Нонна не бежала. Она копила силы для броска, который непременно переиначит их жизни, и ждала благоприятного момента, который обязательно наступит. И он наступил, поскольку Нонна в этом нисколько не сомневалась. После смерти своего Ванечки Маринка все таки сблизилась с мужем. Их отношения с большой натяжкой можно было назвать любовью. Нонна определила бы их как братство по партии «Потерявшие ребенка».
В один из субботних вечеров Маринка со своим партайгеноссе Павлом отправились на органный вечер в филармонию. Они намеревались на пару часов унестись в запредельные пространства фуг и пассакалий, возможно надеясь встретить там заплутавшую душу Ванечки. Нонна подозревала, что Епифанов с большей пользой для себя провел бы время на футбольном матче, но пока еще до этого не додумался. Галина Павловна увезла своего Аркадия Матвеевича в какой то санаторий для поправки пошатнувшегося здоровья, а еще один брат Епифановых – Алексей – находился в командировке в Киеве. Таким образом, Борис должен был остаться дома совершенно один, поскольку его Надя в очередной раз уехала к маме «навсегда», прихватив пятилетнюю дочку Аленку.
Нонна очень долго думала, под каким предлогом лучше всего заявиться пред яркие очи Бориса. Отбросив несколько неплохих, но замысловатых вариантов, она остановилась на довольно примитивном. Бориса непременно надо было вытащить из епифановской квартиры, поскольку фуги и пассакалии конечны, а разгоревшаяся страсть границ не имеет, и потому предаваться ей лучше всего в комнате, которую Нонна снимала уже около двух месяцев, отделившись наконец от родителей.
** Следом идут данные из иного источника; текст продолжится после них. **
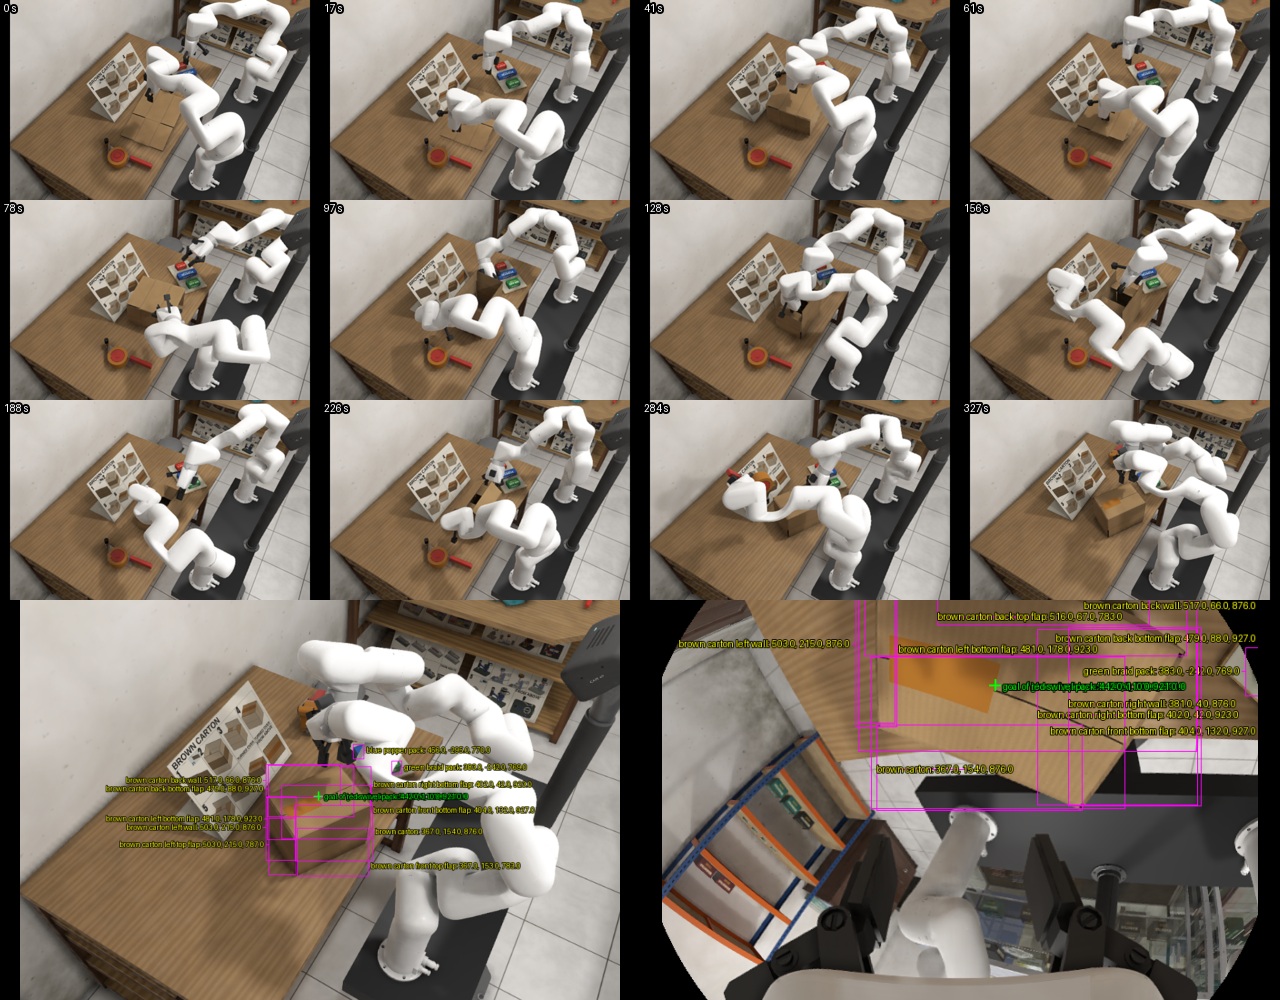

Достав с полки большую дорожную сумку, с которой обычно ездила в отпуск, Нонна принялась заполнять ее первым попавшимся под руки барахлом, а также томами подписных изданий русских классиков, чтобы она стала потяжелее. В своей деятельности она настолько преуспела, что сумку буквально было не оторвать от пола. Нонна вызвала такси. Ей очень повезло – машина приехала через двадцать минут, что Нонна посчитала хорошим знаком. У дома Епифановых она хорошо приплатила парню водителю, чтобы он поработал еще и носильщиком. Когда она осталась один на один со своей сумкой у дверей квартиры Епифановых, вдруг почувствовала такую робость, которую последний раз испытывала в тот момент, когда родители вели ее за руку в первый класс. Робость никак не вязалась с образом, в котором она собиралась предстать перед Борисом.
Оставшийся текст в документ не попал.